While it is surely clear to anyone visiting my blog on a regular basis, that I'm no stranger to overthinking, I've come to realize that what I've been recently experiencing wasn't/isn't that.  Or isn't simply that.  I'm pleased to say that I am feeling better for longer stretches of time over the last week, and I think that is true for several reasons. 

First of all, I have some really great people in my life.  People who evidently do, sometimes, ask me how I'm doing.  One friend spontaneously did just that days after I published last week's post.  

The two of us were leaving an event, and the encounter wasn't long.  But it was private-ish and allowed for a bit of a conversation.  While I didn't elaborate to her all the various unsettling memories I had been dealing with, the one thing I did share received a response that was so validating, it was almost instantly healing.  My friend's response was like fresh air and light on a recently reopened wound that I had been trying (unsuccessfully) to just "get over".  

She didn't rationalize away the situation in which the wound was inflicted.  She also didn't demonize the one whose words had cut me to the quick.  All she did was see the wound for what it was and entered into my hurt for a few moments.  And she gave me a hug.  

To be clear, I know the wound hadn't been intentional.  I'm sure the one who inflicted it has no idea the damage that was done in her few words that took all of 5 seconds to say.  I'm pretty sure, if I were to write out the situation here, most people wouldn't give the exchange a second thought. In fact, I'm not sure if I hadn't been in the fragile state I was at the time (going into surgery to remove my infected port), that I would even appreciate how careless were the words that were spoken - in this case by a doctor.  It wasn't until I had permission to see my wound as valid and without trying to rationalize it away, that the shackles around that particular memory started to crumble and fall away.  And amazingly, my painful thoughts surrounding other more justifiably haunting experiences have eased - almost completely it seems.  At least for the moment.  I think, perhaps, I just needed the freedom to see my haunts without justifying/excusing why they happened in the first place.  

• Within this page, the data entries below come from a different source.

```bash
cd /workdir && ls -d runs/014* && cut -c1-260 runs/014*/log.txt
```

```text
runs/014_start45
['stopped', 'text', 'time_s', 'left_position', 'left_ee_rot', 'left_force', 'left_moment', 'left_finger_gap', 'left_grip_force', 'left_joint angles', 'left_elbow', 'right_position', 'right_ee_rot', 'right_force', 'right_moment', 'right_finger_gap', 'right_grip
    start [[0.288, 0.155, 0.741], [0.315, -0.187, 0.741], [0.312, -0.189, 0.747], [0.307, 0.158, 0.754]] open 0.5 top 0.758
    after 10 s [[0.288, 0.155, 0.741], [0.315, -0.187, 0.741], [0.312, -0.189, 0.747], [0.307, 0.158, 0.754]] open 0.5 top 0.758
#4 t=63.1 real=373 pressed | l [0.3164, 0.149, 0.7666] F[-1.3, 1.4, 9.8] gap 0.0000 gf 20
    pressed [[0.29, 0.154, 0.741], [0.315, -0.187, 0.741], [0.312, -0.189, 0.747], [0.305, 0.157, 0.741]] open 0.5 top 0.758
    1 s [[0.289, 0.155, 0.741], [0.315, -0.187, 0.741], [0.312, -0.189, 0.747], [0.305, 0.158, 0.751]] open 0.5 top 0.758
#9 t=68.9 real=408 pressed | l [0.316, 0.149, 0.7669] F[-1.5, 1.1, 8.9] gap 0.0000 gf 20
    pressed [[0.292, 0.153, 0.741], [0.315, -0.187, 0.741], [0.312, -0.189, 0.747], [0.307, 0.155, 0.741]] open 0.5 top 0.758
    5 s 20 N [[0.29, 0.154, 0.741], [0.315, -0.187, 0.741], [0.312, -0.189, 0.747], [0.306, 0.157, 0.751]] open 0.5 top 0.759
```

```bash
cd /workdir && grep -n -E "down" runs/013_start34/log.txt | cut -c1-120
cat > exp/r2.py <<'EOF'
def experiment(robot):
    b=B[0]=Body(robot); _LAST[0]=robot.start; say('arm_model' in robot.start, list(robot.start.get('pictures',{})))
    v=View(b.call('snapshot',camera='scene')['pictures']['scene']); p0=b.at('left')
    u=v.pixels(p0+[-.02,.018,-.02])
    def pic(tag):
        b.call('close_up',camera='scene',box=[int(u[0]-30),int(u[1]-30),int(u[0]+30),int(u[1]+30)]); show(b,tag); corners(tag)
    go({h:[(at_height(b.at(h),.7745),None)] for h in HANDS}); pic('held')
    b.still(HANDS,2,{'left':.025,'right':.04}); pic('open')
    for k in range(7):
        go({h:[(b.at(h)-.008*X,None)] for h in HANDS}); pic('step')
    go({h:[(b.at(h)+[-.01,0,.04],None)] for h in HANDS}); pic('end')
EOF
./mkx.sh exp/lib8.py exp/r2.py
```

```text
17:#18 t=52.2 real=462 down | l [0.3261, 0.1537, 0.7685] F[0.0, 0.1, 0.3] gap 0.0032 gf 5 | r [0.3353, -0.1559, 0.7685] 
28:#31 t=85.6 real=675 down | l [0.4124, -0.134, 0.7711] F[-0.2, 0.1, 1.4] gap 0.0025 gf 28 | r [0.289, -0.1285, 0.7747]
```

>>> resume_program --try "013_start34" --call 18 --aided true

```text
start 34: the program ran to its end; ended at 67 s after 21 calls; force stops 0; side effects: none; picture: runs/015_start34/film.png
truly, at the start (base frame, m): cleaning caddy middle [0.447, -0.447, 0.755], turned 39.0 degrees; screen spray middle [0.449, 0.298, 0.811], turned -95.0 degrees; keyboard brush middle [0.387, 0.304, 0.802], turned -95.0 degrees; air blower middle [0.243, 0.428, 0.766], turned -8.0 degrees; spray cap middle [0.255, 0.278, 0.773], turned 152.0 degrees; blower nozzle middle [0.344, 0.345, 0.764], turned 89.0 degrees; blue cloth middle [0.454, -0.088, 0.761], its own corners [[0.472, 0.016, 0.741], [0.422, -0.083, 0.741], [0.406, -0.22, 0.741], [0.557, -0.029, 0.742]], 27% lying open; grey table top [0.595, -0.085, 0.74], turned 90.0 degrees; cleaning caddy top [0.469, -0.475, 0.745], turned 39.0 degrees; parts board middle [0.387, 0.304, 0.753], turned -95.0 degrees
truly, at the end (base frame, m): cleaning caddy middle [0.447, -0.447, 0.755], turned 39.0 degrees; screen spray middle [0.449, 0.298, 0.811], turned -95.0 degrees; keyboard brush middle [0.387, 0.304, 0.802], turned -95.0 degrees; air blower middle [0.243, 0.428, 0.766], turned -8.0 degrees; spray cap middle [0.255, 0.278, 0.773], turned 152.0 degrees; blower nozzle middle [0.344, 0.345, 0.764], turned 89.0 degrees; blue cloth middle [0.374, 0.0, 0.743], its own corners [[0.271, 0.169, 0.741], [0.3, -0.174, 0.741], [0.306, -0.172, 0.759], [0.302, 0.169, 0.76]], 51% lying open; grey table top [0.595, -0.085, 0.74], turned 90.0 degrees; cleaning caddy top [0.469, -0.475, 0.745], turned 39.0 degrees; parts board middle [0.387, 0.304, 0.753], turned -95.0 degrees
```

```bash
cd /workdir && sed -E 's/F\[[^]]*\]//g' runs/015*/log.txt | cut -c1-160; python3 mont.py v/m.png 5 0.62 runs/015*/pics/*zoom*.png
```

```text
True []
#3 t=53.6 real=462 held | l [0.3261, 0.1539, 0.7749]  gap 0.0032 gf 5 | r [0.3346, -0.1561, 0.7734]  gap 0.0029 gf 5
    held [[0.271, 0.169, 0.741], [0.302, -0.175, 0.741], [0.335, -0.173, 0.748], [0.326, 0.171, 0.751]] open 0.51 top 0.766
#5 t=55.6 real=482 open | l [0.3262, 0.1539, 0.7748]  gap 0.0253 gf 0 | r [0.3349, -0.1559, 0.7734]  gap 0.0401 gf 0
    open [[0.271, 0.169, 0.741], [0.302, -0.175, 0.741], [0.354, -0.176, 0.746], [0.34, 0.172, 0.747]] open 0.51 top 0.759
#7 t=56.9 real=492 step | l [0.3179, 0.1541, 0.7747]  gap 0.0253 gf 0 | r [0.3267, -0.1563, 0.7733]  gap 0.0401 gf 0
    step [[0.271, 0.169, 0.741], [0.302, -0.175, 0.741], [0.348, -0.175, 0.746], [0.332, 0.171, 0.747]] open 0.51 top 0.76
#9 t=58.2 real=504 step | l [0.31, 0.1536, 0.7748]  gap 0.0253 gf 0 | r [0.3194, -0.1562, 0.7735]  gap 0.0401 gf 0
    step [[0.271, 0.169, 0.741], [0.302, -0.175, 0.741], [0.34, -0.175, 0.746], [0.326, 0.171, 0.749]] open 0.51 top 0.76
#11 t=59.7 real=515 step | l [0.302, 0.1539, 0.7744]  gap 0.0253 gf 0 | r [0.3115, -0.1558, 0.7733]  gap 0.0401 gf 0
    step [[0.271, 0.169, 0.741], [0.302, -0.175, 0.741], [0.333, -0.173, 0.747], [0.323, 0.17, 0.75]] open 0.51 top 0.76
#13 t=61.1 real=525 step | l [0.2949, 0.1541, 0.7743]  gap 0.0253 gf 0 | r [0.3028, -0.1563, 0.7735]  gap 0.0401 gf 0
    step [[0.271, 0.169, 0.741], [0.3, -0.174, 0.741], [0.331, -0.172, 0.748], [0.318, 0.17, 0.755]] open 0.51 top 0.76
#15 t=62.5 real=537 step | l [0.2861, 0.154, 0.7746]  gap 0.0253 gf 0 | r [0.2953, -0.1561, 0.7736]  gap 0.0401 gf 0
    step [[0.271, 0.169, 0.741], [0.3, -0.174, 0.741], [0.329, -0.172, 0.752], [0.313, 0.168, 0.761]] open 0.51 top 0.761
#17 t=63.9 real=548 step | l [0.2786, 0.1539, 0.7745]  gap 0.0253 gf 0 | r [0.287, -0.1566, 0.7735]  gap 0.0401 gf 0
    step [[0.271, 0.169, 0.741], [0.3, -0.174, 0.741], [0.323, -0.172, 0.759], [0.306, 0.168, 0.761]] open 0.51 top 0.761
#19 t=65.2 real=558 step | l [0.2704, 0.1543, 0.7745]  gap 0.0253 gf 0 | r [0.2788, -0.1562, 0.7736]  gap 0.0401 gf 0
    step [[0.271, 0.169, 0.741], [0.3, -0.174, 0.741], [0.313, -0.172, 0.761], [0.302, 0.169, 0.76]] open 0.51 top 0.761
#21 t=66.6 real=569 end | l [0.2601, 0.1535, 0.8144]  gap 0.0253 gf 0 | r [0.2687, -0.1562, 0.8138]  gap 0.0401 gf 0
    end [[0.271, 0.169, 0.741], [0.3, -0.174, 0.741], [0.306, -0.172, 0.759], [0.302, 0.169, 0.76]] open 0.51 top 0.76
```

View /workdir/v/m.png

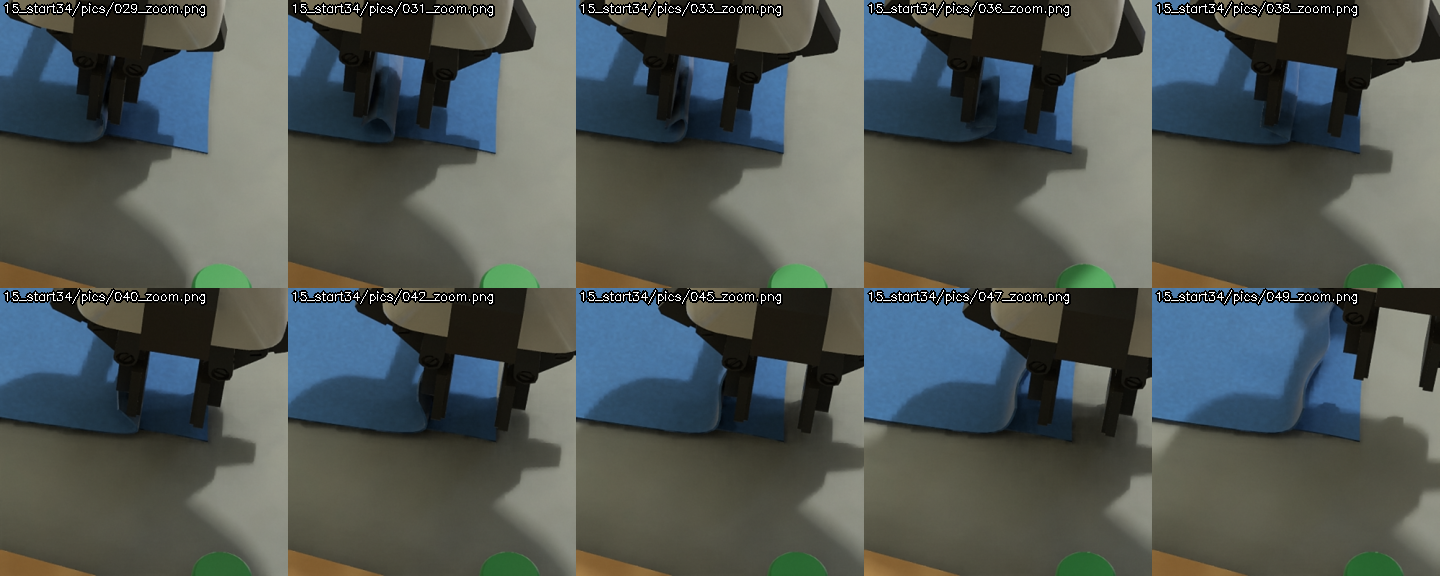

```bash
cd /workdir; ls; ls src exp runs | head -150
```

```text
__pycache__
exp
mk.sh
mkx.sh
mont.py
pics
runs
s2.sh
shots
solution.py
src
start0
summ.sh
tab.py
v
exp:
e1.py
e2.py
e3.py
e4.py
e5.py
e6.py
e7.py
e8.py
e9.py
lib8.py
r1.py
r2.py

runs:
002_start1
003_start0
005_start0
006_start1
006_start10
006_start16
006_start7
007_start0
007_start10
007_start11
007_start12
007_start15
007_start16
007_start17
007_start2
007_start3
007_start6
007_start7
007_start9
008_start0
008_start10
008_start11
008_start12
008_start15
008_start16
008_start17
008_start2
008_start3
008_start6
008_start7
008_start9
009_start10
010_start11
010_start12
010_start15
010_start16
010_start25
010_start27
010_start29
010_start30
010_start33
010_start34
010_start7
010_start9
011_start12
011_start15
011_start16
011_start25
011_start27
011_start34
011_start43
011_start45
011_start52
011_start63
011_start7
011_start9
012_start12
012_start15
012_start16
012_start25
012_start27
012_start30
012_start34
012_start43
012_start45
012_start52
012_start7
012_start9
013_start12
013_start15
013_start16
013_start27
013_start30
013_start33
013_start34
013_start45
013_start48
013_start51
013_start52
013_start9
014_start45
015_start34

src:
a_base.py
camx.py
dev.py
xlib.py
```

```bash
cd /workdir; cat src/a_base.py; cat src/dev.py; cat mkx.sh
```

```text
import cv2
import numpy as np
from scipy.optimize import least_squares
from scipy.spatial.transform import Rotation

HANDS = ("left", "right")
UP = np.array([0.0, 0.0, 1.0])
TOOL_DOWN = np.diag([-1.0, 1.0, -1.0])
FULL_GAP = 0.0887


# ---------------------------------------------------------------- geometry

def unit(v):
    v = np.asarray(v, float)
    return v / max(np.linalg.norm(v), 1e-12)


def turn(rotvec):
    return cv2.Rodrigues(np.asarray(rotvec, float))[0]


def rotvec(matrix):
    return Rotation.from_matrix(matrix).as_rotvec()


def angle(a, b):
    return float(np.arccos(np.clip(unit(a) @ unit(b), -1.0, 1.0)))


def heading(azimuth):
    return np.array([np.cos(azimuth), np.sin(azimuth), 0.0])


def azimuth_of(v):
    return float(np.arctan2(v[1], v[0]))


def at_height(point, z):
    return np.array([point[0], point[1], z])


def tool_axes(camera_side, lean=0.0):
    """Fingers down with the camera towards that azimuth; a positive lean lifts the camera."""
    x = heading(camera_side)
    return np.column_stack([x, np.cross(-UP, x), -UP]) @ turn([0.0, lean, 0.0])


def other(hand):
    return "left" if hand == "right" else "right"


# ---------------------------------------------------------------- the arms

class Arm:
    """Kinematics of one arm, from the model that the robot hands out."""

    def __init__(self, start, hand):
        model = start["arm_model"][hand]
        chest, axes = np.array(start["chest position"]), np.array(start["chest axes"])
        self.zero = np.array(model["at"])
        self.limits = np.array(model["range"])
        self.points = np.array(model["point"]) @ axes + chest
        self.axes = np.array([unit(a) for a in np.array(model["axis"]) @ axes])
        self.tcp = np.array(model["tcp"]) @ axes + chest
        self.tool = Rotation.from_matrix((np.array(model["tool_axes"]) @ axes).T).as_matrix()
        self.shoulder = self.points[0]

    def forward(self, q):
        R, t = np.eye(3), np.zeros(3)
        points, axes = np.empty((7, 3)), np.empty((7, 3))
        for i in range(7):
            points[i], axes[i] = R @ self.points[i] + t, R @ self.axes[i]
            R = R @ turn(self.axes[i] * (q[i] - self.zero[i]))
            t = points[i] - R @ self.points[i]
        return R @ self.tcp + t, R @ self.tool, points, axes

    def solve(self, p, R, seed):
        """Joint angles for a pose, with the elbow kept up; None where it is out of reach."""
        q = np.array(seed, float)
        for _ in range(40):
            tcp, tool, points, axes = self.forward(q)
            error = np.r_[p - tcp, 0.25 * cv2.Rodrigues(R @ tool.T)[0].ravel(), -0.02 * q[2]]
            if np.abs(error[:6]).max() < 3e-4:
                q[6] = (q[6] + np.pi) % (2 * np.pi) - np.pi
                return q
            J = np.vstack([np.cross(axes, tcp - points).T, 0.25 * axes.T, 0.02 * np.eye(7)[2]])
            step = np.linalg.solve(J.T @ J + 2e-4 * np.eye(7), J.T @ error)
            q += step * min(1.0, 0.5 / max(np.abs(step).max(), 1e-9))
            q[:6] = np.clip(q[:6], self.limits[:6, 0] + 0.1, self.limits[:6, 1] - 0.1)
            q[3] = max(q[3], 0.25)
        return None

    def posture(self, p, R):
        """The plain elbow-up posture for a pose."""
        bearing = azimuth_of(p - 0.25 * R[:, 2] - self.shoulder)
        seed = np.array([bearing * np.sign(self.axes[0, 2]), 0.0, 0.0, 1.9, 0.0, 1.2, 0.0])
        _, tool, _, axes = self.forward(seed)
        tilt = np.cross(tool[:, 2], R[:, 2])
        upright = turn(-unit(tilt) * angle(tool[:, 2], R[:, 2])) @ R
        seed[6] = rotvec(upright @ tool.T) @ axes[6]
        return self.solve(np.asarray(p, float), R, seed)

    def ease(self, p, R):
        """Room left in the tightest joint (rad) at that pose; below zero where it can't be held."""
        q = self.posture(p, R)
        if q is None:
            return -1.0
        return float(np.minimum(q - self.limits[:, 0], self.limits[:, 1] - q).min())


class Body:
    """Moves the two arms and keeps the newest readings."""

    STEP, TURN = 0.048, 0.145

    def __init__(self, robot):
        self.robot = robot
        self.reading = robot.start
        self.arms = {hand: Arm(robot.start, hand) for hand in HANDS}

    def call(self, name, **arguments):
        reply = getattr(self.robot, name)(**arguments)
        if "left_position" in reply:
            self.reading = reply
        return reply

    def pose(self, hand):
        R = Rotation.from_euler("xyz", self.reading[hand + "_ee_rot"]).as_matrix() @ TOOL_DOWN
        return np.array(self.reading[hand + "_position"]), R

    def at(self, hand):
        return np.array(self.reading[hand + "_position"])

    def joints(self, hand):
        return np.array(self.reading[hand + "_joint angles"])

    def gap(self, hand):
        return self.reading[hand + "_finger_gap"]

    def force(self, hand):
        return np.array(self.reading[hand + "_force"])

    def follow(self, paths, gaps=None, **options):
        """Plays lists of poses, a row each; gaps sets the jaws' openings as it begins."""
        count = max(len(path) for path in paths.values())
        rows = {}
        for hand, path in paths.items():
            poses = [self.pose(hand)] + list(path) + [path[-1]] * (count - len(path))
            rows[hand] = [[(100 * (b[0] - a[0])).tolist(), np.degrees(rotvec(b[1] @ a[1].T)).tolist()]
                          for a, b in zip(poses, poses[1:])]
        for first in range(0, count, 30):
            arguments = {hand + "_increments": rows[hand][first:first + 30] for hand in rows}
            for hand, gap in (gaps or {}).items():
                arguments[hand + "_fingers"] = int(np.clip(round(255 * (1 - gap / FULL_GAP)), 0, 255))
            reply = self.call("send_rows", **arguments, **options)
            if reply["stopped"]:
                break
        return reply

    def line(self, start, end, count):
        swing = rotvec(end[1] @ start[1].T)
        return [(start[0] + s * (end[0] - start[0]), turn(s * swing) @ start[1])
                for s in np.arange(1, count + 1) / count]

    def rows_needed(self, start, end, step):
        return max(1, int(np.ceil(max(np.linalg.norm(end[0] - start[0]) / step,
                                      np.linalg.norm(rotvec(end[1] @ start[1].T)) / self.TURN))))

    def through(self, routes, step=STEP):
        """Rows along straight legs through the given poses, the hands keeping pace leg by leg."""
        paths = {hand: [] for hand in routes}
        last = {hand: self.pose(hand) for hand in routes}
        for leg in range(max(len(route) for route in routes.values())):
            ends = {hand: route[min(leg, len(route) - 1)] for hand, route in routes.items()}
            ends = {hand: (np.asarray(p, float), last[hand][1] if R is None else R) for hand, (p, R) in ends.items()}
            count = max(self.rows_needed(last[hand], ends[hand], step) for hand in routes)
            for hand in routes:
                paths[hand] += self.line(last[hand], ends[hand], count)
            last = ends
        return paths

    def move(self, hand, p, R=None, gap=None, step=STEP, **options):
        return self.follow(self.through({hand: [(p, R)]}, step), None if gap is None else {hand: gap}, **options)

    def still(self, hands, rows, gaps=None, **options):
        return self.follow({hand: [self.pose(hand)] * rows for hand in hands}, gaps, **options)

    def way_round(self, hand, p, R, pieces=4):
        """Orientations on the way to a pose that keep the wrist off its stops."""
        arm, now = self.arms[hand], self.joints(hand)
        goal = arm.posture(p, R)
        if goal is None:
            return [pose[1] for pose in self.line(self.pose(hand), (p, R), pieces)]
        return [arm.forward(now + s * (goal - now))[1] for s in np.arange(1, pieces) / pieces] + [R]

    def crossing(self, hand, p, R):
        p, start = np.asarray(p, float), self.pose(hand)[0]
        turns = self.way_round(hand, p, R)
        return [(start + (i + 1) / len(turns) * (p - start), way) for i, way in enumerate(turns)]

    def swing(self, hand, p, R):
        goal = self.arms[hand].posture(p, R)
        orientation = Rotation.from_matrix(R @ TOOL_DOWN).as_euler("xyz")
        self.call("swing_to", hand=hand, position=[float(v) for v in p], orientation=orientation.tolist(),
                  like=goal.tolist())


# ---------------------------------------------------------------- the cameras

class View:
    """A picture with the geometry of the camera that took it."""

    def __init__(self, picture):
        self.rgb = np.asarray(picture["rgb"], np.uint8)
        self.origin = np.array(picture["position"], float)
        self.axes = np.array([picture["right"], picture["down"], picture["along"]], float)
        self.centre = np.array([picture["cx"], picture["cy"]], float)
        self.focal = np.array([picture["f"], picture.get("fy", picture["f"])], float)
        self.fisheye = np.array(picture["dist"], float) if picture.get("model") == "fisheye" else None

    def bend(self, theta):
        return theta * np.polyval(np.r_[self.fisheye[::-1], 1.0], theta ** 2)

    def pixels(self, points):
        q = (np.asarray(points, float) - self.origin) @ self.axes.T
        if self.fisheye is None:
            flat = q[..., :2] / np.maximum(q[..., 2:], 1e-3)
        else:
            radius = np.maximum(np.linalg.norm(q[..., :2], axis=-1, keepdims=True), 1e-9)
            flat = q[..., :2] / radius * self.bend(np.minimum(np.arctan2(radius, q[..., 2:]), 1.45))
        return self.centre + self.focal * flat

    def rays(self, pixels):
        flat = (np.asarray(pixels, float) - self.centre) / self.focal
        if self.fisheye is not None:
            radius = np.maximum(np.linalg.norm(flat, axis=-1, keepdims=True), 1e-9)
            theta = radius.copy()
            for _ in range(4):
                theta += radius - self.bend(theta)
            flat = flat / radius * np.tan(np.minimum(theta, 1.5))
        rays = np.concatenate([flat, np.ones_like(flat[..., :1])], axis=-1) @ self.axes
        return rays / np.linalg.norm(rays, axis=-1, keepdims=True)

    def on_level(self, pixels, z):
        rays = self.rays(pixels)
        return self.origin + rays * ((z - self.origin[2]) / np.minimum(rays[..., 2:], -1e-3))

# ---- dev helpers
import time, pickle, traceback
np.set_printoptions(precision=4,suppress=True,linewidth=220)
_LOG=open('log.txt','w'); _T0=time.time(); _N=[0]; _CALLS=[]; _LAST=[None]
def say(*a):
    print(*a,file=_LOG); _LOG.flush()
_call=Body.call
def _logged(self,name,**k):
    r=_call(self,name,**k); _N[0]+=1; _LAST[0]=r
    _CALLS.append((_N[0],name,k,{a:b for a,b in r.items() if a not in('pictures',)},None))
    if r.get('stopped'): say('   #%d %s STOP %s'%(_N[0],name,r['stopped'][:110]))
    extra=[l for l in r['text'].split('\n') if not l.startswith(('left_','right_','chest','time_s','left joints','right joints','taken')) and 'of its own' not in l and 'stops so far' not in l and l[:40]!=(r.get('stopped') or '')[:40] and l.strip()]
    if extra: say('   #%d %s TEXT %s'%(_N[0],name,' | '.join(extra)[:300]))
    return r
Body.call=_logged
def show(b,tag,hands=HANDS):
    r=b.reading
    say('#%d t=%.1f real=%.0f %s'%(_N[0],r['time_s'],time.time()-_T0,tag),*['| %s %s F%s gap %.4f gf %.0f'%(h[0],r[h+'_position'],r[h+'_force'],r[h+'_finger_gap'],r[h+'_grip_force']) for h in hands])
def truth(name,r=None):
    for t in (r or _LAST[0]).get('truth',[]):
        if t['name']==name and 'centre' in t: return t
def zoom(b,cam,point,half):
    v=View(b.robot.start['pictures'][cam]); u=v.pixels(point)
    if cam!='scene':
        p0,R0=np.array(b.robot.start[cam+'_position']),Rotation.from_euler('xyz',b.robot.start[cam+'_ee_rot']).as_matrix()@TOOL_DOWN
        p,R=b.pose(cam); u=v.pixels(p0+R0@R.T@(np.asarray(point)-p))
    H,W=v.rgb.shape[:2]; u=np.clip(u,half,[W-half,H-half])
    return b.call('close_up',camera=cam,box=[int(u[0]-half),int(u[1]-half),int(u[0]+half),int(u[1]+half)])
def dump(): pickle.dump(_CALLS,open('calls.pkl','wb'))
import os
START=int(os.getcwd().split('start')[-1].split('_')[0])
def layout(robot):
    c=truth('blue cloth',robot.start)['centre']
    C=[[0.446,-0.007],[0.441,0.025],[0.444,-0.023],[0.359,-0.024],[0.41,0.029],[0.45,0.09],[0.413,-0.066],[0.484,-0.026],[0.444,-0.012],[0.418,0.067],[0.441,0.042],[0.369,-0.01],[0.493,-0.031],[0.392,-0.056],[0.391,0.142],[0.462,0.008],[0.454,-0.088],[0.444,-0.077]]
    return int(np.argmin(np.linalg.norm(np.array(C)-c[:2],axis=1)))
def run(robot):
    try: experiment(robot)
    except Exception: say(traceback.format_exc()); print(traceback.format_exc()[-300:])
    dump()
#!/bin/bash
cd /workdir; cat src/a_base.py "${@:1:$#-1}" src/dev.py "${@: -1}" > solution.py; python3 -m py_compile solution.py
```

This experience has led me to the following thoughts - most of which I've added after publication, unfortunately, but here goes...

I'm sure this isn't the first time I've experienced this kind of healing of my emotions, but it was so profound this time, I hope I am forever changed by it.  While I think I've understood the importance of validating others' thoughts and feelings (I wrote about it in my last post), I am also prone (as many of us are, I have learned) to want to help the other person see the various sides of a situation.  I think what we're trying to do is help the hurting person's rational brain see that they don't have to suffer all the bad feelings and thoughts they may be caught up in.  

Being on the receiving end of that kind of "help", though, a few times over the last year, I now understand just how unhelpful rationalizing and advice-giving responses usually are.  And, here's why I've come to that conclusion...  

I suspect that many of us attempt to rationalize away our painful experiences. I have no idea if it's actually rational to rationalize this stuff, but for me, it's often a first-line coping mechanism.  When it happens naturally, I don't know that it's an unhealthy thing to do.  But most good things, when taken to an extreme can become very unhealthy.  A, perhaps overly simple, example:  Overlooking an offense is good, but being a doormat leads to an unhealthy mental state, and possibly abuse.

If it is a natural inclination to rationalize our painful experiences, we certainly don't need someone else to offer the same (or other) rationalizations to our already cluttered and pained minds.  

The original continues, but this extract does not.